Residents of Randburg suburb hit by incessant power cuts vote in numbers

Gill Gifford Senior journalist
The morning queue at the Church on Tin Road in Bromhof, the Randburg suburb that has been plagued by lengthy power outages and water outages – the most recent being the day before the election.
The morning queue at the Church on Tin Road in Bromhof, the Randburg suburb that has been plagued by lengthy power outages and water outages – the most recent being the day before the election.
Image: Gill Gifford

Residents of Bromhof, the Randburg suburb that has been plagued by electricity and water outages, headed out in droves on Wednesday to cast their votes.

The queue at the Church on Tin Road snaked down the street, lengthening and shortening as the hours passed. Across the road under a tree, a vendor sat behind a makeshift stall selling mugs of coffee and cappuccinos, muffins, energy drinks, vetkoek and polony.

Unwilling to give her name, she said she was a start-out entrepreneur who decided to use the election to kick off her small business. She began her street hustle this week during the special voting days, and her goods proved so popular that some customers placed orders and came back on election day to pick up their orders.

The start of one entrepreneur’s business aspirations.
The start of one entrepreneur’s business aspirations.
Image: Gill Gifford

“The polling station opened at 7am, and I was set up by 7.30am and the people started coming,” she said.

Just outside the polling station, party agents manned tables set up under gazebos, ready and willing to chat to interested voters. Joshua Cannell-Frost, 18, was one of the agents.

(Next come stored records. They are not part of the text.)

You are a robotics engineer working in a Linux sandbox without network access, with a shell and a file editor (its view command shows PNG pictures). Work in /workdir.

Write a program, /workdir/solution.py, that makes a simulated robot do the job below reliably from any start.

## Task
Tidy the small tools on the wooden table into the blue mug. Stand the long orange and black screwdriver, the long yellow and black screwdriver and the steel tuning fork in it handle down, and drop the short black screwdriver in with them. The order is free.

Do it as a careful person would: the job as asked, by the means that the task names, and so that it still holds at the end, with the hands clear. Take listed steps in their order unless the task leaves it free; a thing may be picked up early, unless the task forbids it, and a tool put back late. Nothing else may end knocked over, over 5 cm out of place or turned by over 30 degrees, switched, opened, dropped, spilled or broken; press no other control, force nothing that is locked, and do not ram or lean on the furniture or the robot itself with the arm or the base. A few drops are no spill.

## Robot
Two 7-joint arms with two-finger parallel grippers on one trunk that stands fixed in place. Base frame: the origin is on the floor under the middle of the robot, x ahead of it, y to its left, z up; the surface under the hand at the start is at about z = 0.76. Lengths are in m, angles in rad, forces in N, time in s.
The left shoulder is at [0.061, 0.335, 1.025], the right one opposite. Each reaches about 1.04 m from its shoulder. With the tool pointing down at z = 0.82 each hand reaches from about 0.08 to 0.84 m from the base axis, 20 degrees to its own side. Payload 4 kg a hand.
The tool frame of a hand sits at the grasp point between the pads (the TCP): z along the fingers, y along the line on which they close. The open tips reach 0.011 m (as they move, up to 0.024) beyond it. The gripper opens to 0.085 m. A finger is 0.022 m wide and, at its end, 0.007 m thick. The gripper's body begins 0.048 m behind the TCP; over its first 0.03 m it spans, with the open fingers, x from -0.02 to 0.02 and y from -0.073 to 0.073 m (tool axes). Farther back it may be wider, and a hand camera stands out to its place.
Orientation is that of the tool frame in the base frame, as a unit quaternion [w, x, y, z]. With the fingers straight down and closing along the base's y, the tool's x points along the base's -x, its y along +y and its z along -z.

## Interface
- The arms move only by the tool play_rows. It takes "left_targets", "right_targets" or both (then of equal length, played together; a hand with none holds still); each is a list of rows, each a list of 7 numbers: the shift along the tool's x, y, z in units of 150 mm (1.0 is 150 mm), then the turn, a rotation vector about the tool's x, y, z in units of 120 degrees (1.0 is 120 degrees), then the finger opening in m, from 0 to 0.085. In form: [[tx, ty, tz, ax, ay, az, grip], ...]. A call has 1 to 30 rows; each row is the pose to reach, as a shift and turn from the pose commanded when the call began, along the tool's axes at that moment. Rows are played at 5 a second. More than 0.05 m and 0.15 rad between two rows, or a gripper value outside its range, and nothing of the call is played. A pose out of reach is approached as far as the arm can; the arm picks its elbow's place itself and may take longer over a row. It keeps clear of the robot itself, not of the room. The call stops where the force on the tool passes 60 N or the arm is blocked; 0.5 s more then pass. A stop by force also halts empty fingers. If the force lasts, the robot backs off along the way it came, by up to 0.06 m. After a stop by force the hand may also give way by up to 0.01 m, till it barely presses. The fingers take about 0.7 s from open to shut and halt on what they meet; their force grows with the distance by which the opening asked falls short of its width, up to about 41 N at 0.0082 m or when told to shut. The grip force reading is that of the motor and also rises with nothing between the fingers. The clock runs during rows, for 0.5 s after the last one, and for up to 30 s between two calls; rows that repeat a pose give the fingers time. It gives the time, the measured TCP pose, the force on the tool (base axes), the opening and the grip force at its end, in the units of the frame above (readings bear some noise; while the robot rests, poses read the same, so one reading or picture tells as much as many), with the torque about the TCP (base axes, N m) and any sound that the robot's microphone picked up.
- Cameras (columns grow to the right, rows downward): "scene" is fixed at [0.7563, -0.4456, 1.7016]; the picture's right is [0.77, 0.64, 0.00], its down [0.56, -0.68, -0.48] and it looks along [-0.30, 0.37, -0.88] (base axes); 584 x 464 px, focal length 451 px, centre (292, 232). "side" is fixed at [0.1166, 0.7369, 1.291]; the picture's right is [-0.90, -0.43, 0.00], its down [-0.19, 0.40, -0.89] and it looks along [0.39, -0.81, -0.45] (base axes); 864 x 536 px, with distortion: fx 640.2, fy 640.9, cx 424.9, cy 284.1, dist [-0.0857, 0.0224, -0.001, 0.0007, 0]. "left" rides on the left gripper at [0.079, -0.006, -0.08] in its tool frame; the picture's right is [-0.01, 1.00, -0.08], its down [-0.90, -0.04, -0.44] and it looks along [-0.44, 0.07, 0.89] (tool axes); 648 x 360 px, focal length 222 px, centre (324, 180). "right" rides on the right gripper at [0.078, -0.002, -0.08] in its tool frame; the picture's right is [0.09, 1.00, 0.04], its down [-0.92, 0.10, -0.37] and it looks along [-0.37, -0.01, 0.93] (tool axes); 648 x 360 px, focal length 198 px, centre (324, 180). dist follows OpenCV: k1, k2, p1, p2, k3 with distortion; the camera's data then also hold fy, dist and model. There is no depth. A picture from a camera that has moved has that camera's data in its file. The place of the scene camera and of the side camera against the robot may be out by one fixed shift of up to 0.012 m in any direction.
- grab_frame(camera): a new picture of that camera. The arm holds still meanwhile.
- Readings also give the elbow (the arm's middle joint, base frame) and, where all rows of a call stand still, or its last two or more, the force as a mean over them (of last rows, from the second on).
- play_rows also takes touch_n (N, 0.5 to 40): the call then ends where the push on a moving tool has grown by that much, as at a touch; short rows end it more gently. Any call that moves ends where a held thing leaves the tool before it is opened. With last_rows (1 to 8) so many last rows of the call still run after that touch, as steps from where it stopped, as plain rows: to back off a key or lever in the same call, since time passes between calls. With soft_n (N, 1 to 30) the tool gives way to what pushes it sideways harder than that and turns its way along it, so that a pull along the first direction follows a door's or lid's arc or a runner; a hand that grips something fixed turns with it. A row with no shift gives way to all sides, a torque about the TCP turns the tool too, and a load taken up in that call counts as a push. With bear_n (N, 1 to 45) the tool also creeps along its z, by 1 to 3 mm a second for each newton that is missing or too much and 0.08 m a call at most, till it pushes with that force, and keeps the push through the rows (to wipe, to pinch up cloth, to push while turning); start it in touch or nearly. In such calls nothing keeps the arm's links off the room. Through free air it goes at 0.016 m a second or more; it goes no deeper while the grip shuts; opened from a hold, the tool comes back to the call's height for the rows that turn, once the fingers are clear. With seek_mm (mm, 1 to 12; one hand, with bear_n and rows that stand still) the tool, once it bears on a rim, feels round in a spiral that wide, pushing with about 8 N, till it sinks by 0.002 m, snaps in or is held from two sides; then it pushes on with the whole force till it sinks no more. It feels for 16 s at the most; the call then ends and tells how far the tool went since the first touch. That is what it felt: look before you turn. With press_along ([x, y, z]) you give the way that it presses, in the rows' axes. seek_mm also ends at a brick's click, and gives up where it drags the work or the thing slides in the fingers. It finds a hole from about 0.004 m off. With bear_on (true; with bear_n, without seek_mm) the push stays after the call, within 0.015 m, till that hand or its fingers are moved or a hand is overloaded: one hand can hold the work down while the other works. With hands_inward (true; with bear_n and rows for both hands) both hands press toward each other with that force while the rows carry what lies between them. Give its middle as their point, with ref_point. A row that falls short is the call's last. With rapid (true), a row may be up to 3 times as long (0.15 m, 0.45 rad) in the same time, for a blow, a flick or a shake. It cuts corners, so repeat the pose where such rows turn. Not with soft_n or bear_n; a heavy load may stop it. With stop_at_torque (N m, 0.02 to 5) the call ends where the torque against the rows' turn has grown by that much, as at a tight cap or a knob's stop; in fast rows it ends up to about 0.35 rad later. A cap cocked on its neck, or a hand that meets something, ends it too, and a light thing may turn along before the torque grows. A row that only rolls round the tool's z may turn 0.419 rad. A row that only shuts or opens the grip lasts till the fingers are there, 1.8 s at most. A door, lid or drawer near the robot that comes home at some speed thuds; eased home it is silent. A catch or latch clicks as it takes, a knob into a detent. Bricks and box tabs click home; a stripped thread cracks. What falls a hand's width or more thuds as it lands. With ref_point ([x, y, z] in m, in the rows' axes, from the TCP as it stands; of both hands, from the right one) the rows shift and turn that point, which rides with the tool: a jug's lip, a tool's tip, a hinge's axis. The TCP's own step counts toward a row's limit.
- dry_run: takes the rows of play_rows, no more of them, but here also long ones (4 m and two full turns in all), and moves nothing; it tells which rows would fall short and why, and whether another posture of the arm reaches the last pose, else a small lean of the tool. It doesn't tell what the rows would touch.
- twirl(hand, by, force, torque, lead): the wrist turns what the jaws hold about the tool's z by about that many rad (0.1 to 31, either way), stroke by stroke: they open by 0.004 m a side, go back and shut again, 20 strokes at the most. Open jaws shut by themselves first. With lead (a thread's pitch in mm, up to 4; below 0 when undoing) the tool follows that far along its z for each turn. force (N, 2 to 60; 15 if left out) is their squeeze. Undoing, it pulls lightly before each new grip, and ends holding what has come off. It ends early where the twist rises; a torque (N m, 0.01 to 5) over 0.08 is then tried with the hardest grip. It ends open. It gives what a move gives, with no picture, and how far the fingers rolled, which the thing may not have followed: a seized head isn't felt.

“I was here at 6am, and I will be here until counting ends, which I think will be about 3am tomorrow morning,” he said.

Asked what his duties were, he said: “I am supposed to sit here and talk to people, but I have ended up helping the IEC officials with their duties, helping elderly people, pregnant ladies and people with babies to cast their votes.”

A policeman standing guard, who did not want to give his name because SAPS protocols allow only for designated communications officials to speak to the media, said he was on duty, tasked to ensure there was no trouble at the Church on Tin Road polling station.

“It’s been good, people have been happy and everything is peaceful,” he said, directing a woman who arrived with her elderly mother on oxygen, who wanted assistance to vote.

“Park right here in front, and I will help you ma’am,” he said, guiding her into a special parking bay and then assisting her to get her ailing mother to the booths.

Voters in the queue were mostly silent, standing with serious faces and moving forward bit-by-bit. Many were unwilling to speak on record or give their opinions, though many agreed that Bromhof had become more popularly known as ‘Brom-off’ because of the many, prolonged outages regularly experienced by the suburb.

“We just want things to get better,” they said, referring to the water outage that had hit just the day before the elections.

Sisters Jean Legge and Nicci Lotriet, who both live in the area and had met at the polling station to queue and vote together, said they felt duty-bound to vote and had both lived most of their adult lives in the suburb.

Happy sisters Jean Legge and Nicci Lotriet made coffee and prepared to spend the day queueing if necessary, but were done with voting in just under an hour.
Happy sisters Jean Legge and Nicci Lotriet made coffee and prepared to spend the day queueing if necessary, but were done with voting in just under an hour.
Image: Gill Gifford

“We arrived with our coffee and our hats and we were ready to wait as long as it takes to do what we need to do. We joined the line at 11.23am.” Legge said.

As they neared the front of the queue Lotriet was whisked away by an IEC official, who said she needed to join a different queue as she had only recently moved back to Bromhof and was regarded differently to those registered long term.

A few minutes later, both sisters were done with their votes and were ready to walk back to Legge’s home in a town house complex in the same street.

“I think I deserve a drink now,” Legge said, adding she felt pleased and proud to have made her mark.

“We can only hope that it has helped make a difference,” said Lotriet.